Ahh’ The light bulb clicks on.
So if you’re going to get into a gunfight, bring a rifle. Heck, bring friends with rifles.
Over Penetration |
Now another concern that always pops up is over penetration. People are worried that the more powerful guns are going to poke through more walls of their house, and potentially endanger their neighborhoods.
Here’s the thing. Remember good old Safety Rule #4, Be aware of your target and its environment ? It still applies. You are responsible for where your bullets go, even in a gunfight.
And since you’re trying to stop somebody, any round powerful enough to poke a deep enough hole to reliably damage a person, is powerful enough to penetrate a bunch of building materials. TANSTAAFL. There ain’t no such thing as a free lunch.
But this is one benefit of using a rifle for home defense. Loaded with PROPER ammunition, the more powerful rifle bullet will often penetrate less than a pistol bullet. A proper defensive rifle bullet is going really fast, and is designed to fragment, which causes more damage to people, but also tends to cause the bullet to break in drywall and 2’4s faster than a slow moving, solidly-constructed pistol bullet. Either one will still penetrate, but with the correct ammo, the rifle bullet can give you the best of both worlds.
Maneuverability |
The other concern about long guns usually some how deals with maneuverability, and how if they have to clear their house, the long gun will be awkward.
First off, clearing your house by yourself is usually a bad idea. Don’t do it unless you have to.
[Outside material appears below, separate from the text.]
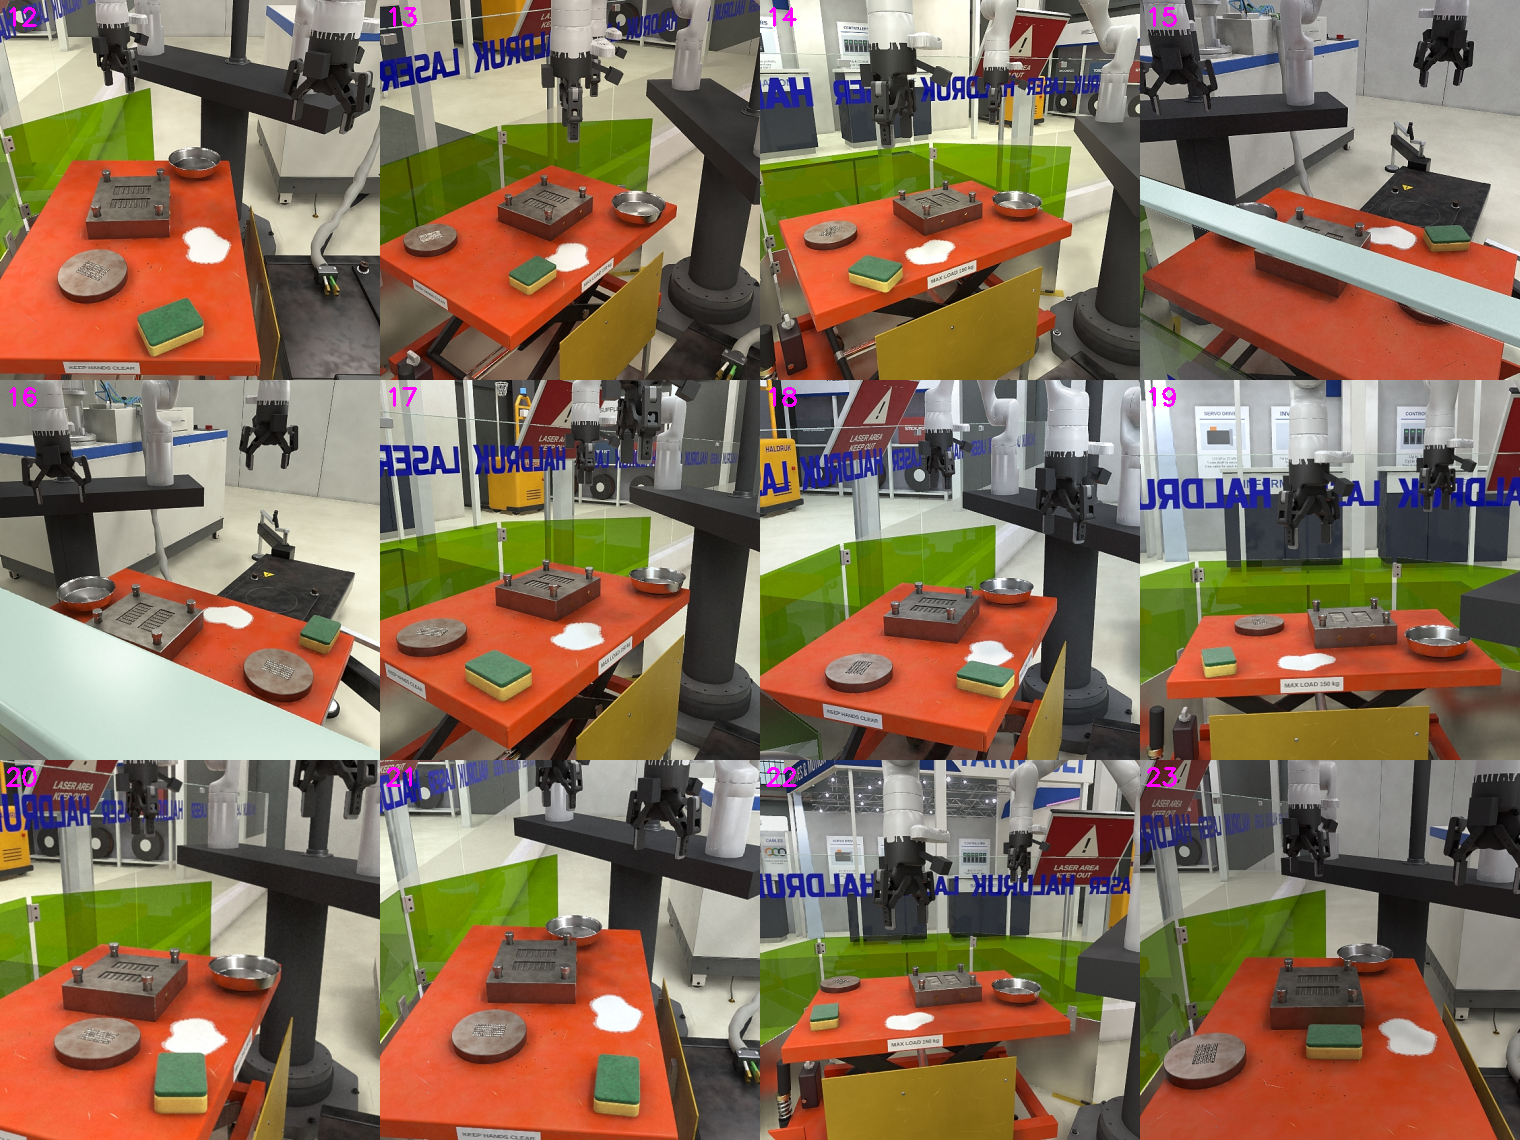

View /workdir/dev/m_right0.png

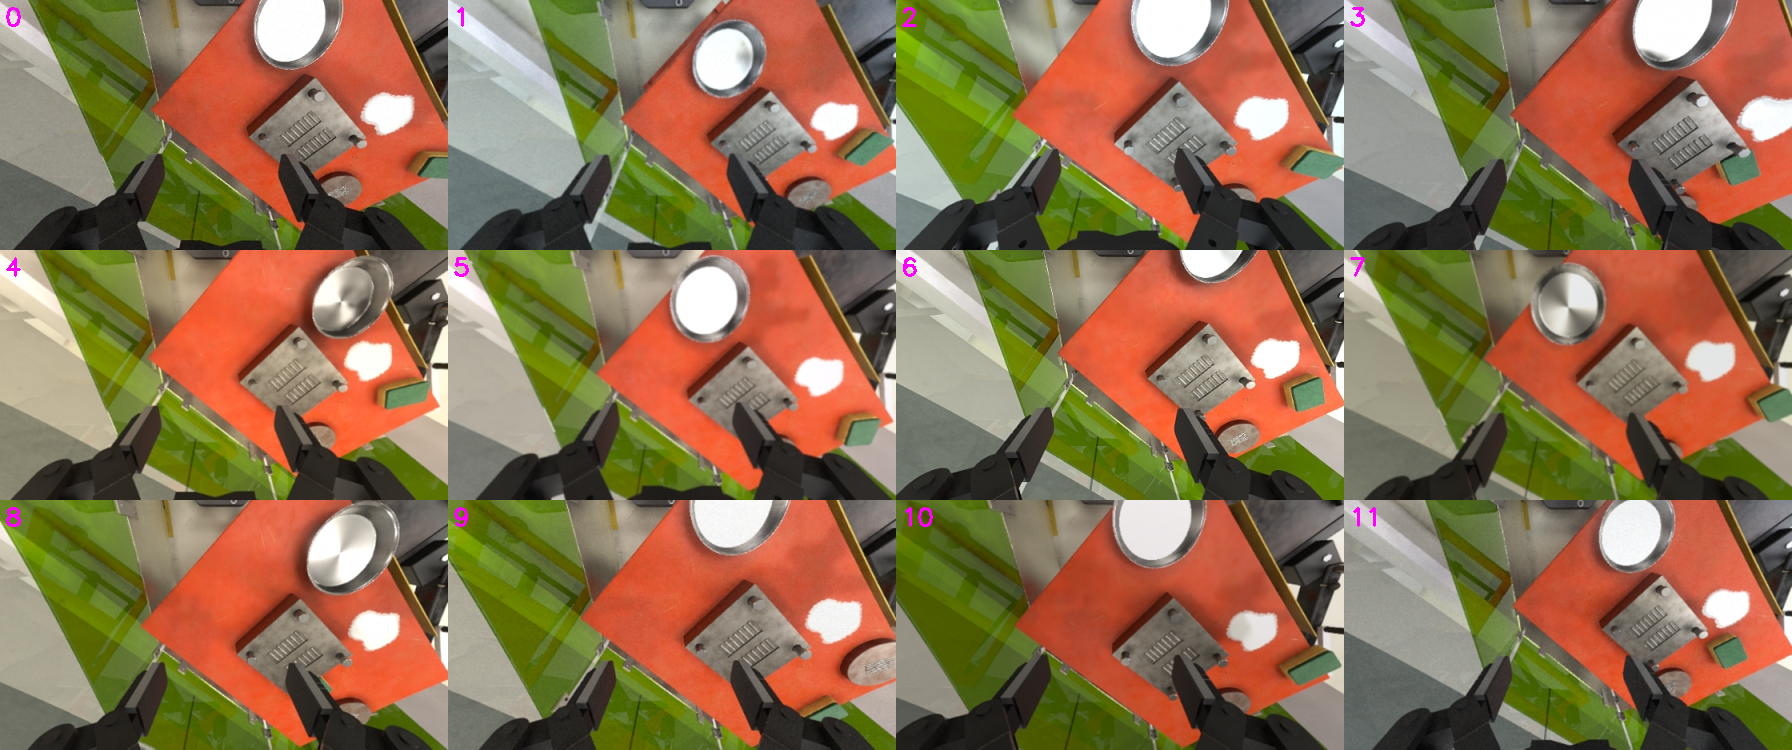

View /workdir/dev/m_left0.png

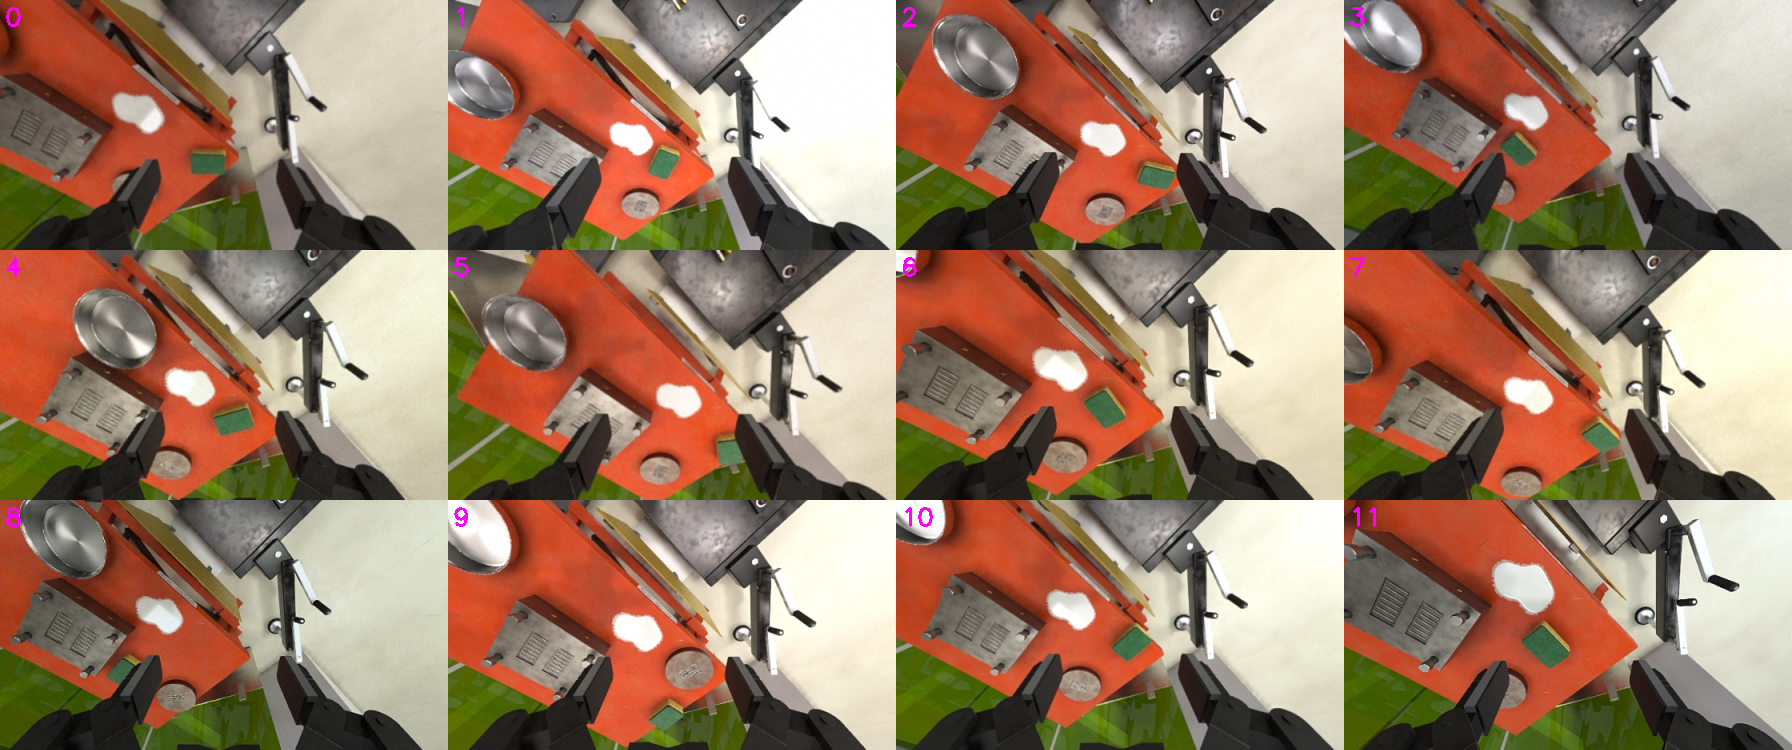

To illustrate, play this game with your kids or your spouse. Have them be the bad guy somewhere in your house. Now, you go find them. Who sees who first? Right, usually they see you coming.
So if possible, take up a defensive position that covers the entrance to your room and your kid’s rooms and call 911. In this scenario long gun totally wins.
But if you have to move through your house (kids on a different floor, something of that nature) you can still move with the more effective weapon, it just takes practice and training. And if you don’t have the patience to get effective moving with a long gun, I doubt you’ve got the patience to become an effective pistol shot under stress.
As for maneuverability, look at somebody pointing a carbine or an 18′ barreled home defense shotgun, side by side with somebody pointing a pistol in a Weaver or Isosceles shooting stance. Interestingly enough, the long guns don’t poke out that much further in real life.
So my personal opinion? Rule number one of a gunfight is to have a gun. A .25 Lorcin beats a pointy stick. If your personal situation only allows you to have a handgun at home, great. Learn to use it. Learn its limitations (in the case of the Lorcin, that is when it inevitably breaks into three pieces when you look at it funny), and go practice under stress.
If possible, get yourself a long gun.
Shotgun vs. Carbine |
Now on shotgun vs. carbine, that is all personal preference. Which one do you shoot better?
If you’ve got a billion rounds through a 30′ 870 Wingmaster dusting clays and are a veritable pheasant holocaust, then if you want to keep an 18′ barreled shotgun stoked with buckshot next to the bed, I’m not going to fault you one bit, and I’m not going to try to invade your home at 3:00 in the morning either.
If you shoot your AK or AR better, do a little reading about what ammo is available, pick a good load, and you’re good to go.
If you are new to both types, the carbine is a little bit easier to learn to shoot and has less recoil. Plus when the zombies come, (oh mark my words, it is just a matter of time) it does have more ammunition capacity, and far greater effective range.
Really, they’ve all got their pros and cons. I don’t care what you learn to use, just learn to use something, and then go practice. A lot.